More information
The resultsGreg Gadams 956
Sherry Wood 472
John Hazelett 78
Eva Ruiz, first vice president
Julie Dunn, second vice president
Missy Graves, treasurer
Mike Pack, director at large
Jake Turner, director at large
Jeanne Davidson, director at large
James Dunn Jr., director at large
Teachers have fired a salvo at the Fresno Unified School District, electing union officers who will continue a practice of high-pressure tactics that have resulted in higher pay and union-backed candidates on the school board.
During two weeks of campaigning, critics had seized on outgoing union President Larry Moore's nearly decade-long fight with school administrators and trustees. They said his combative style had hurt the Fresno Teachers Association's public image and caused dissention within the ranks.
But when the ballots in the union election were made public late Thursday night, Moore's chosen successor -- Greg Gadams, a Hamilton Elementary School teacher, received 956 votes, far more than rivals Sherry Wood and John Hazelett.
In addition, Gadams' slate of candidates won six of the seven open seats on the 10-member executive board.
Gadams said the vote signals that teachers are frustrated with Superintendent Michael Hanson's leadership. He said that during Hanson's three years as superintendent, student suspensions and expulsions have decreased, but assaults on teachers have increased.
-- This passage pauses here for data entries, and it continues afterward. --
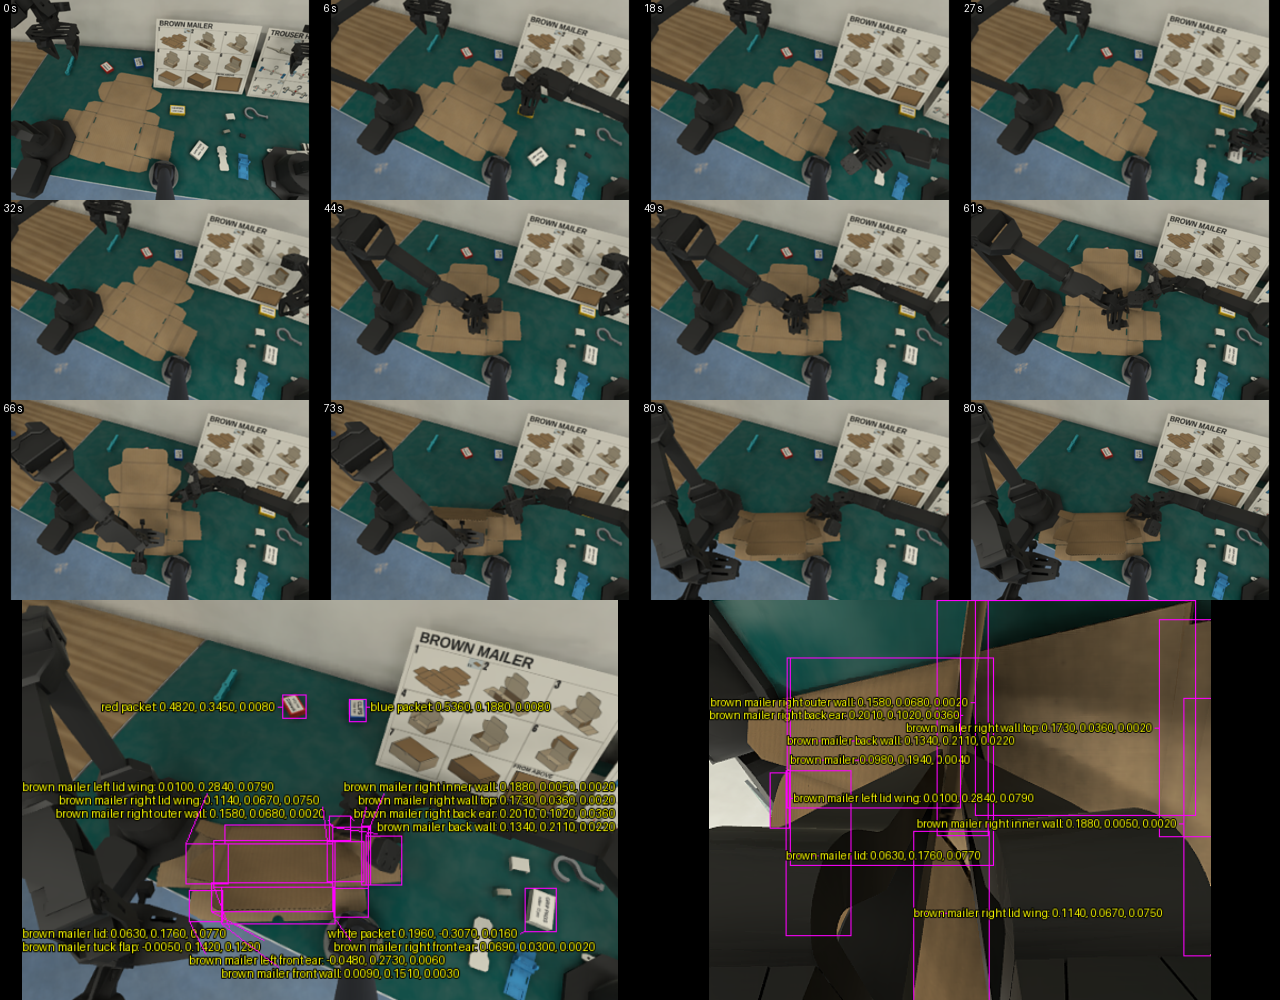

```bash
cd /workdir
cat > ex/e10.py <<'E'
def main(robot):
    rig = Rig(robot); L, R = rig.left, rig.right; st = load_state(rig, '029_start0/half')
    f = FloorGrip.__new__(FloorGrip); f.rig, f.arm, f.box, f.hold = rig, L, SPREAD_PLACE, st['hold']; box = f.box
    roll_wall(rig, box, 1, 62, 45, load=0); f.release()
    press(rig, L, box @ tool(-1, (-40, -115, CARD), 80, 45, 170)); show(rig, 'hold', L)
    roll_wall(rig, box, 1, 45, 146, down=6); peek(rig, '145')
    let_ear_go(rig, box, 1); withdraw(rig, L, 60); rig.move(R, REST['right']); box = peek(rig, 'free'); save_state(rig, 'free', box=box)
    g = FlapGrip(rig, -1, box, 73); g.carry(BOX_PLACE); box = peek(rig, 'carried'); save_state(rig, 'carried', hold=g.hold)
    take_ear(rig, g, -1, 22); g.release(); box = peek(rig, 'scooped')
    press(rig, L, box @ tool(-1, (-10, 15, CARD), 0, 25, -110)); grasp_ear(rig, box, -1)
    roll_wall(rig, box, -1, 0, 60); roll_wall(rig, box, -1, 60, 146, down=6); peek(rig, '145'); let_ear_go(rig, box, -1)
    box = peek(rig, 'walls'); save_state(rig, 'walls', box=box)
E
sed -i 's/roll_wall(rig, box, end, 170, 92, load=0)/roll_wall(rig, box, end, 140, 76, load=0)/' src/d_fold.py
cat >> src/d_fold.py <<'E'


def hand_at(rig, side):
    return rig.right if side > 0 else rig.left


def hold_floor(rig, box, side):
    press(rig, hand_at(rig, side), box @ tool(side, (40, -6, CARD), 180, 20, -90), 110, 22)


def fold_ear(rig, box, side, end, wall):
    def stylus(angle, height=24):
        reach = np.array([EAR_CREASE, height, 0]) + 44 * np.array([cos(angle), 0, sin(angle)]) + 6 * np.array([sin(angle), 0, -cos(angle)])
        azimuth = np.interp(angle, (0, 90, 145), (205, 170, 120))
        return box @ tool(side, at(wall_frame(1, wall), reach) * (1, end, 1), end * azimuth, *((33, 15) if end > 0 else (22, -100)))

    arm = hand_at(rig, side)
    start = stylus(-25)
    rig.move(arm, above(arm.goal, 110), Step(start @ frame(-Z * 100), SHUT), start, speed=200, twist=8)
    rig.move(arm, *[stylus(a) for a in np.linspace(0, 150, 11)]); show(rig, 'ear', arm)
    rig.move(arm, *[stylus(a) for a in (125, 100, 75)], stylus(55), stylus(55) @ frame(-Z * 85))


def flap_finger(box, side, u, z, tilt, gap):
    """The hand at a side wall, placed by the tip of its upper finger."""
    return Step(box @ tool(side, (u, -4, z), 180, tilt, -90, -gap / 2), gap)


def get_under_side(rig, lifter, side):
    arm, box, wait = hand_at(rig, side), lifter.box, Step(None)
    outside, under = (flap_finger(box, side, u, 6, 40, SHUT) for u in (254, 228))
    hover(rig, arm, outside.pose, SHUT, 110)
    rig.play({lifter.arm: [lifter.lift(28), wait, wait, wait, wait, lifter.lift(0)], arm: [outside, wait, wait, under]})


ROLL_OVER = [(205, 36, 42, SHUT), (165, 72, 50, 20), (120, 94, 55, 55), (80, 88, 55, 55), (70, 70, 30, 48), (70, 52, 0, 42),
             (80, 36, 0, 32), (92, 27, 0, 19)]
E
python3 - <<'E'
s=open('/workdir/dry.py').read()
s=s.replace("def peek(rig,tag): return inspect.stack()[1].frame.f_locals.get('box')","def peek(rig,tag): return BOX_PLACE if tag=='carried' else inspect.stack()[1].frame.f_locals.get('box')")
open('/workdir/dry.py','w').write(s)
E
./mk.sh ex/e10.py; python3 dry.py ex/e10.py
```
Because his slate of candidates won, Gadams said he will fight to give teachers a voice in district decisions regarding programs for children and school safety.
"Teachers haven't liked the way they've been treated by administrators," Gadams said.
After the ballots were counted, Wood declined to comment.
The election was closely watched because the union's board has a big say in which candidates the union will endorse in Fresno Unified's school board elections. Moore plans to retire this summer and run for the school board against trustee Manuel Núñez. The election is in November.
The union's 4,000 members -- teachers, speech therapists, librarians and nurses -- had two weeks to vote by mail. The winners serve a two-year term.
Because tension among candidates and their supporters was high, a security guard monitored the union's office while ballots were being counted Thursday night by an independent accounting firm. It took nearly seven hours to count 1,569 ballots because Wood and her supporters were contesting many ballots, election observers said.
Wood, a teacher at Pyle Elementary School, has been Moore's chief adversary. She interrupted Moore's reign as union president in 2002, but Moore regained the top job by crushing Wood in an election two years later.
Prior to the election, Wood said she decided to take another shot at the presidency because Moore has been combative with many teachers and doesn't listen to them. She also said Moore's tactics of threatening a strike during labor negotiations last year hurt the union's public image.
She feared Gadams will follow in Moore's footsteps, but Gadams said Thursday night that he and his team will work together to do what is best for the teachers and the children.
Hazelett ran as an outsider and had no slate. He could not be reached to comment. Earlier, he said Moore's and Wood's bickering had destroyed camaraderie among union members.
The union's financial muscle was evident in 2006, when Moore persuaded the membership to pump more than $164,000 into the school board race -- an effort that helped oust trustees Luisa Medina and Pat Barr. The FTA backed the winners -- incumbents Valerie Davis and Tony Vang and newcomers Michelle Arax Asadoorian and Cal Johnson.
But during labor negotiations, the union attacked some of the union-backed trustees for supporting Superintendent Michael Hanson. The union circulated a cartoon that depicted Vang, Asadoorian and Davis as rats and Hanson as a big cat.
After nearly 20 months of bitter negotiations, the union finally got a contract -- with a raise -- in December.
Moore said his style has a purpose -- when he first became union boss in 1998, the top teacher salary was about $47,000. Today, it is nearly $72,000.
The union also has kept members' co-pay for health benefits at $70 or less per month, Moore said. In addition, special education teachers, speech therapists and teachers of bilingual classes now receive a stipend that they didn't have before, and elementary teachers get a guaranteed 45 minutes of preparation time every day.
Moore said he was not surprised by the election's outcome. He said Gadams was chairman of the bargaining team for four years.